Focusing on individual projects for each company, there are a number of undeveloped, high-cost projects which are prime candidates for cancellation…The top twenty largest projects which represent high-risk, high-cost options for the oil majors…are primarily a mix of Alberta oil sands and deep water projects in the Atlantic, which would represent $91 billion of capital (over the period 2014-25). This capital could instead be returned to shareholders rather than being put at risk in projects that are already high cost and low return. Such projects have high operational gearing, putting shareholder returns at risk in a low oil price environment.

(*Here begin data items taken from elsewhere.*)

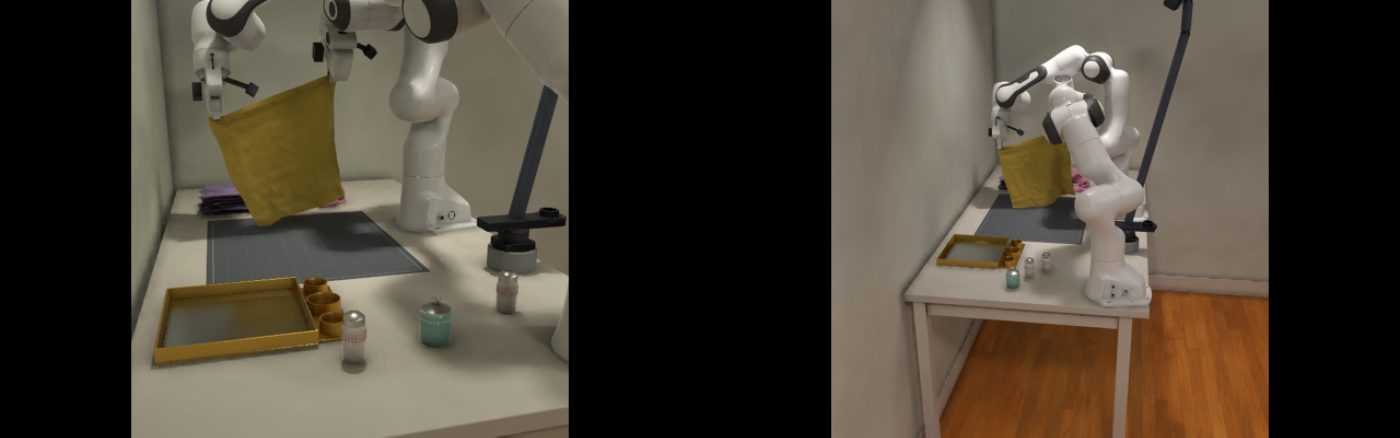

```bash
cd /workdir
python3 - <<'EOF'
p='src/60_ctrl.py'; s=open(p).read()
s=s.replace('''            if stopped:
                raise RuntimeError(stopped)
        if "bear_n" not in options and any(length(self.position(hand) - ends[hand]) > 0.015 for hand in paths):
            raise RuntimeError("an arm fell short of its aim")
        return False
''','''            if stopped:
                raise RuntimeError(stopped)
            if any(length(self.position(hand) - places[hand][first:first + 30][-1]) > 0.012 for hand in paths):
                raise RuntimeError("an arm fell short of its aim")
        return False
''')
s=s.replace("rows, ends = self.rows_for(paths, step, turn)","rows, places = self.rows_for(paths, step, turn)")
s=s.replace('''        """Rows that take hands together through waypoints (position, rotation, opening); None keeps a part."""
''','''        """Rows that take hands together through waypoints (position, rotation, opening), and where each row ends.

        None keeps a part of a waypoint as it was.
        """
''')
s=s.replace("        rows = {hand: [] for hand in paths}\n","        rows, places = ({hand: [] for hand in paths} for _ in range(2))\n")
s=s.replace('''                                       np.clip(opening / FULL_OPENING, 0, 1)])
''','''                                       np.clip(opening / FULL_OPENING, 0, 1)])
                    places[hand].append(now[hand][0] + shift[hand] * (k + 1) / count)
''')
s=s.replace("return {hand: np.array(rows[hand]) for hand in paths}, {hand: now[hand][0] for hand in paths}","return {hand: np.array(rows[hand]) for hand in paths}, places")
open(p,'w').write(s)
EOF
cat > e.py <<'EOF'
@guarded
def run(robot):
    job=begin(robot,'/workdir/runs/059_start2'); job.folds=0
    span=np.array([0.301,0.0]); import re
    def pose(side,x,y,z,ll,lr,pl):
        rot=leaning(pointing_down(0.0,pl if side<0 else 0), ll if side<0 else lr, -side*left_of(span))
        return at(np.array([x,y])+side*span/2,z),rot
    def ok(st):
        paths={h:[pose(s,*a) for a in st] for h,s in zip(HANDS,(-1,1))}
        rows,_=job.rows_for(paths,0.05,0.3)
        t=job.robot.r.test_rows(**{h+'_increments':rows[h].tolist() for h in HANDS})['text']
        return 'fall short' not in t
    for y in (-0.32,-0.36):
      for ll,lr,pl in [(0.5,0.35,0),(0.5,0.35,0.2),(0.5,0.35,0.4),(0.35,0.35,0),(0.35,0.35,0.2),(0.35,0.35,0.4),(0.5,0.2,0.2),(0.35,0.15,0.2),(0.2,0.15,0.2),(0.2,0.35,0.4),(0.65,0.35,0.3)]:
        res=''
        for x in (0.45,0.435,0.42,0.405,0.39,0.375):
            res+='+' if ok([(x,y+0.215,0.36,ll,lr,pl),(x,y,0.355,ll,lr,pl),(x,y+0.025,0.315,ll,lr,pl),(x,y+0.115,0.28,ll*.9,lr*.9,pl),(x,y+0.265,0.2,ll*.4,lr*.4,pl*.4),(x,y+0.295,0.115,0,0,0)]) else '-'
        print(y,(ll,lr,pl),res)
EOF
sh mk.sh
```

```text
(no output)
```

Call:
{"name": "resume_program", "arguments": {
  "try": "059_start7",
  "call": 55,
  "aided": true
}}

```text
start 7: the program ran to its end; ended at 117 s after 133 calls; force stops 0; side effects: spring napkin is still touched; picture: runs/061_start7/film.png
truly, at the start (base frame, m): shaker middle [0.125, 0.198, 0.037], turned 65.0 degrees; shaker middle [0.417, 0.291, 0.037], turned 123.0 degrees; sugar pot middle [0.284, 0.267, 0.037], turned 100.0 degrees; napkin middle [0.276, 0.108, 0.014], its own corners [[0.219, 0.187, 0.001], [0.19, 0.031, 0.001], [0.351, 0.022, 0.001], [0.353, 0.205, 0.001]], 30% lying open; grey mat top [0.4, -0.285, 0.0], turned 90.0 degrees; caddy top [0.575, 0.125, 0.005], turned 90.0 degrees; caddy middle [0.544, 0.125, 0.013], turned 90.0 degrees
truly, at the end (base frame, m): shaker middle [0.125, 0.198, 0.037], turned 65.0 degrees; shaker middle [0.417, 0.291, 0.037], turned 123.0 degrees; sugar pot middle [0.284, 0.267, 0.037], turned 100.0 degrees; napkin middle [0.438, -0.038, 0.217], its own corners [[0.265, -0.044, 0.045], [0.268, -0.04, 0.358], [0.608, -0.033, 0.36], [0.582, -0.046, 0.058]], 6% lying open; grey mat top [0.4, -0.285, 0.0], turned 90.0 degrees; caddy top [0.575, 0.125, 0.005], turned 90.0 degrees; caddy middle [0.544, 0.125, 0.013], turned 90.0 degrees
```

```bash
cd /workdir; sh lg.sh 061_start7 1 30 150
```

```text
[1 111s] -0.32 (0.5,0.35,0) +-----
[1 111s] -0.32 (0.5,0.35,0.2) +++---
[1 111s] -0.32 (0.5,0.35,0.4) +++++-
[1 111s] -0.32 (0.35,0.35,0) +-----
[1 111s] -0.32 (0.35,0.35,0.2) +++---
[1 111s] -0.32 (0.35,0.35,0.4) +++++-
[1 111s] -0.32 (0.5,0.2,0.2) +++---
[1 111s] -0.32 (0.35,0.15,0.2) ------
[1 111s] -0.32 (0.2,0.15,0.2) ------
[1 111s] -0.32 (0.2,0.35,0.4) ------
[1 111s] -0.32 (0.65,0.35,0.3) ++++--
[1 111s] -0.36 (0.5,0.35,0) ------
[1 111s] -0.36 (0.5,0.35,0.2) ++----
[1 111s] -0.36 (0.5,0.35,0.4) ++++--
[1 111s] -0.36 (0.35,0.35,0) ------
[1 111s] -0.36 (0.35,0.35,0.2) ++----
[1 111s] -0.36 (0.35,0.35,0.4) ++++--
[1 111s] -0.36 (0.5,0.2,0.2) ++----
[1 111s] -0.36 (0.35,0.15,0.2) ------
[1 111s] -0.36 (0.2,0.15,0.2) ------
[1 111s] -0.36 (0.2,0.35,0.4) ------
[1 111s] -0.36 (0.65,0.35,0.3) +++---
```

As well as specific questions on high cost projects and risk concentration identified for each company, investors should continue to push for disclosure on the following issues across the sector:
1. How does continuing dependence on oil fit with the imperative to tackle climate change recognised by most oil companies?
2. How would a range of oil prices impact your project economics and hence future earnings?
3. How does the current strategy of reinvesting revenues in high cost oil projects deliver shareholder value in a low demand, low price scenario?